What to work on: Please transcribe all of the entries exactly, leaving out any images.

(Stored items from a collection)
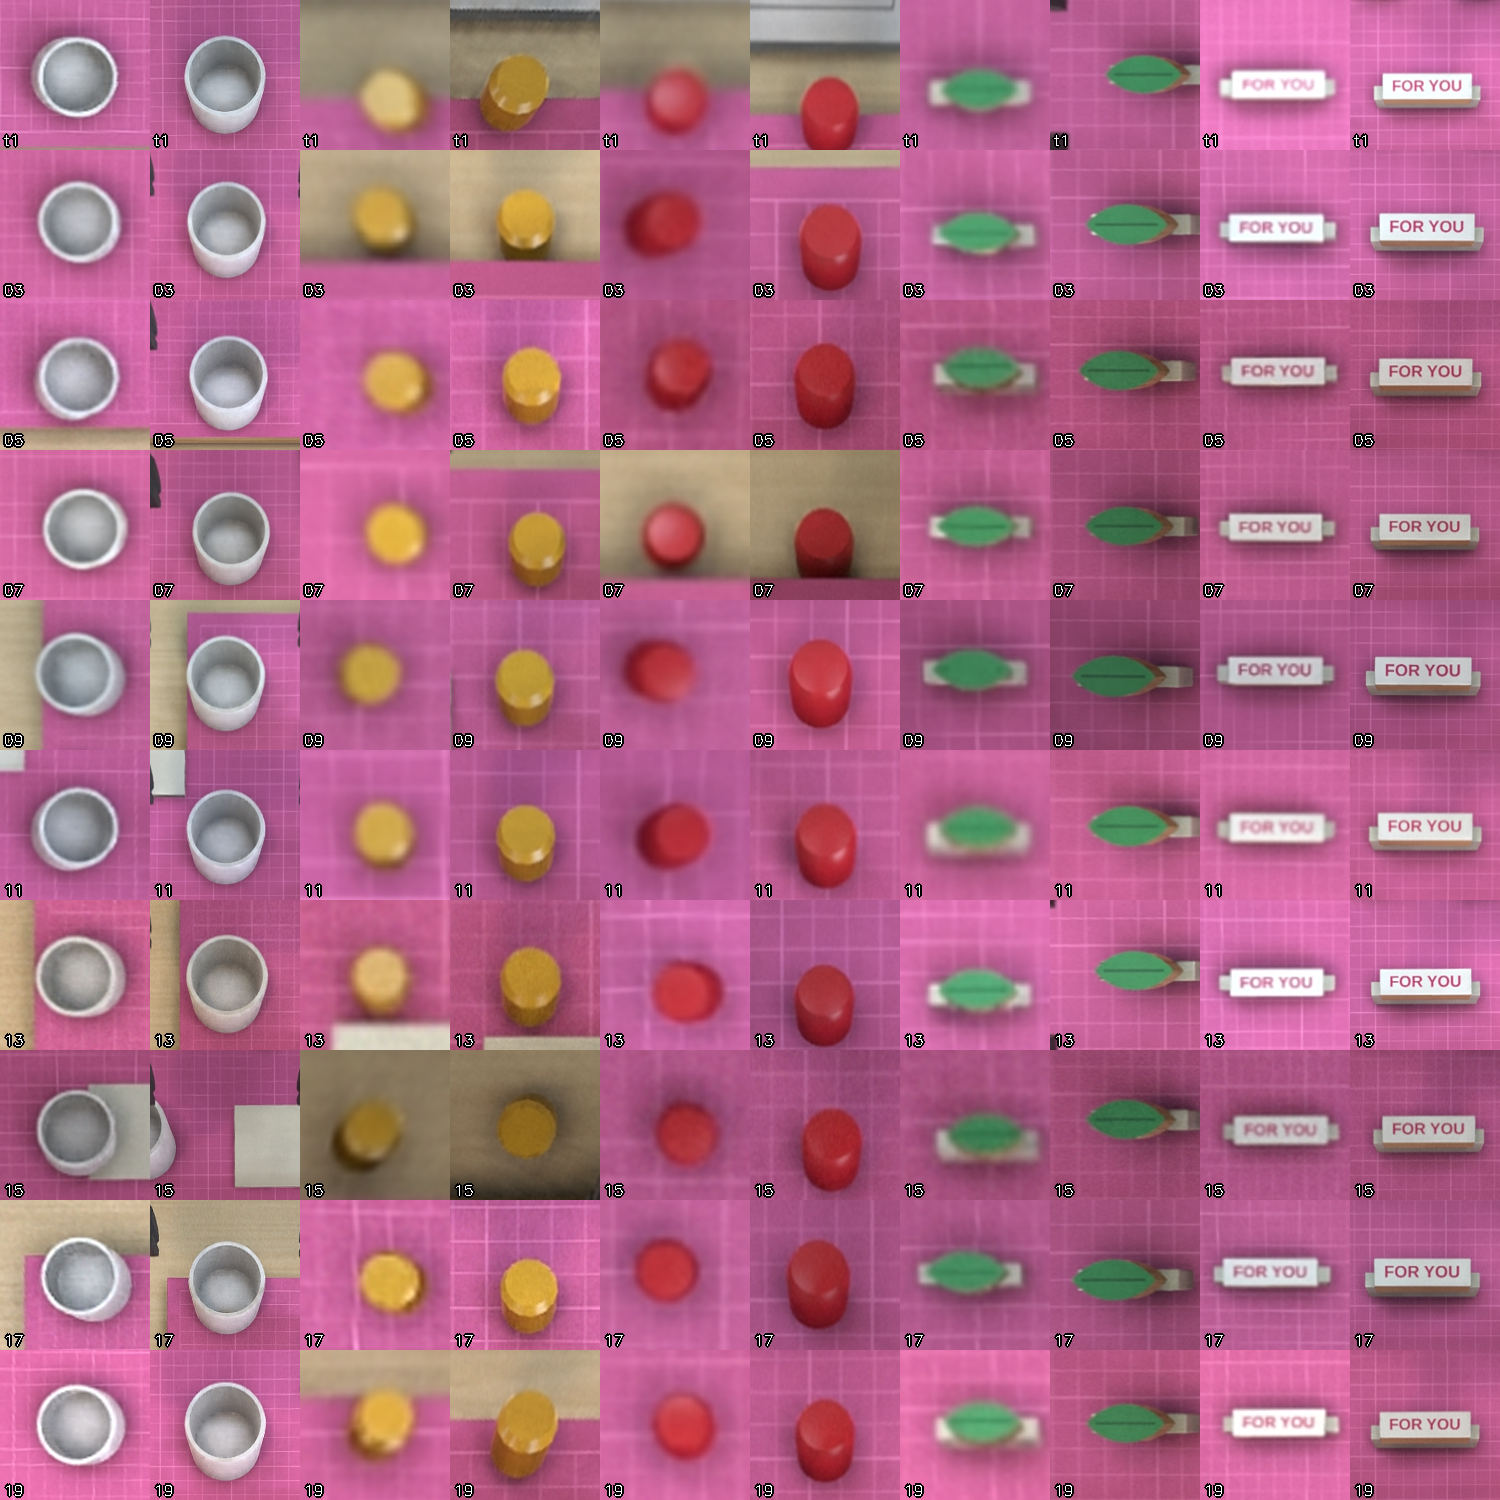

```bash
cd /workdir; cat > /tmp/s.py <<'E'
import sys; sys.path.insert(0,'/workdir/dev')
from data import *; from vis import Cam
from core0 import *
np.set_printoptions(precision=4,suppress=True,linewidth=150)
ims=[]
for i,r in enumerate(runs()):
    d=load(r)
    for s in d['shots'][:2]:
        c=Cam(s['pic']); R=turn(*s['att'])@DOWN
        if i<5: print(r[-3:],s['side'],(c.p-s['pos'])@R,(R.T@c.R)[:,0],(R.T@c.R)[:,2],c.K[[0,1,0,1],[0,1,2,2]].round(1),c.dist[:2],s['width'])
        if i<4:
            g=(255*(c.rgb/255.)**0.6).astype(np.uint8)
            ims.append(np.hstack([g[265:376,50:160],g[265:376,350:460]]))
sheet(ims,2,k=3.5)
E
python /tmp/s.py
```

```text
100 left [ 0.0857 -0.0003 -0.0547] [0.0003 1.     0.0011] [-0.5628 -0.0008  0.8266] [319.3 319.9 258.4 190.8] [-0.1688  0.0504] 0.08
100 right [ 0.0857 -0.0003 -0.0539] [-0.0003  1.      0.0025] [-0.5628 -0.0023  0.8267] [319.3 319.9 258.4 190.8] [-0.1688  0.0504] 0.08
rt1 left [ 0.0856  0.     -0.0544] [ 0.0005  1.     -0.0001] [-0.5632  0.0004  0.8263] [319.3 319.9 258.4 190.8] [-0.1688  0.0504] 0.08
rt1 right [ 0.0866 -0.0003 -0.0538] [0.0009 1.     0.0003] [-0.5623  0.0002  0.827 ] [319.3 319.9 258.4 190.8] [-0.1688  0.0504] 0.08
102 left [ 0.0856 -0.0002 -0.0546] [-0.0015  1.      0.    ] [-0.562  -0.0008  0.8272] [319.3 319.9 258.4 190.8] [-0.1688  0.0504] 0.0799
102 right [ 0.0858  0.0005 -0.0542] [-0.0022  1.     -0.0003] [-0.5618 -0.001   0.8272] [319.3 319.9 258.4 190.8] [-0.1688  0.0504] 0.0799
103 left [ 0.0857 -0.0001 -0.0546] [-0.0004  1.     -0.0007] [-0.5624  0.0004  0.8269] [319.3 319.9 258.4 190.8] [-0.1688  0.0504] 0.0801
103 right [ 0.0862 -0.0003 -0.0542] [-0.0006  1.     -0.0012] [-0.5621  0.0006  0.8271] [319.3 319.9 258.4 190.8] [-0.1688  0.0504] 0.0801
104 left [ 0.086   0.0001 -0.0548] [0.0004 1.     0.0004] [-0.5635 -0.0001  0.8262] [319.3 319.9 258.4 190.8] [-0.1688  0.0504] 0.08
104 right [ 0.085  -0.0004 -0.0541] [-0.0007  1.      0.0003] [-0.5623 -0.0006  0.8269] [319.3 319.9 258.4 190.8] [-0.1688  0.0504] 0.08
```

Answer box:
```bash
cd /workdir; cat > /tmp/s.py <<'E'
import sys; sys.path.insert(0,'/workdir/dev')
from data import *; from vis import Cam
from core0 import *
np.set_printoptions(precision=4,suppress=True,linewidth=150)
ims=[]
for i,r in enumerate(runs()):
    d=load(r)
    for s in d['shots'][:2]:
        c=Cam(s['pic']); R=turn(*s['att'])@DOWN
        if i<5: print(r[-3:],s['side'],(c.p-s['pos'])@R,(R.T@c.R)[:,0],(R.T@c.R)[:,2],c.K[[0,1,0,1],[0,1,2,2]].round(1),c.dist[:2],s['width'])
        if i<4:
            g=(255*(c.rgb/255.)**0.6).astype(np.uint8)
            ims.append(np.hstack([g[265:376,50:160],g[265:376,350:460]]))
sheet(ims,2,k=3.5)
E
python /tmp/s.py
```

```text
100 left [ 0.0857 -0.0003 -0.0547] [0.0003 1.     0.0011] [-0.5628 -0.0008  0.8266] [319.3 319.9 258.4 190.8] [-0.1688  0.0504] 0.08
100 right [ 0.0857 -0.0003 -0.0539] [-0.0003  1.      0.0025] [-0.5628 -0.0023  0.8267] [319.3 319.9 258.4 190.8] [-0.1688  0.0504] 0.08
rt1 left [ 0.0856  0.     -0.0544] [ 0.0005  1.     -0.0001] [-0.5632  0.0004  0.8263] [319.3 319.9 258.4 190.8] [-0.1688  0.0504] 0.08
rt1 right [ 0.0866 -0.0003 -0.0538] [0.0009 1.     0.0003] [-0.5623  0.0002  0.827 ] [319.3 319.9 258.4 190.8] [-0.1688  0.0504] 0.08
102 left [ 0.0856 -0.0002 -0.0546] [-0.0015  1.      0.    ] [-0.562  -0.0008  0.8272] [319.3 319.9 258.4 190.8] [-0.1688  0.0504] 0.0799
102 right [ 0.0858  0.0005 -0.0542] [-0.0022  1.     -0.0003] [-0.5618 -0.001   0.8272] [319.3 319.9 258.4 190.8] [-0.1688  0.0504] 0.0799
103 left [ 0.0857 -0.0001 -0.0546] [-0.0004  1.     -0.0007] [-0.5624  0.0004  0.8269] [319.3 319.9 258.4 190.8] [-0.1688  0.0504] 0.0801
103 right [ 0.0862 -0.0003 -0.0542] [-0.0006  1.     -0.0012] [-0.5621  0.0006  0.8271] [319.3 319.9 258.4 190.8] [-0.1688  0.0504] 0.0801
104 left [ 0.086   0.0001 -0.0548] [0.0004 1.     0.0004] [-0.5635 -0.0001  0.8262] [319.3 319.9 258.4 190.8] [-0.1688  0.0504] 0.08
104 right [ 0.085  -0.0004 -0.0541] [-0.0007  1.      0.0003] [-0.5623 -0.0006  0.8269] [319.3 319.9 258.4 190.8] [-0.1688  0.0504] 0.08
```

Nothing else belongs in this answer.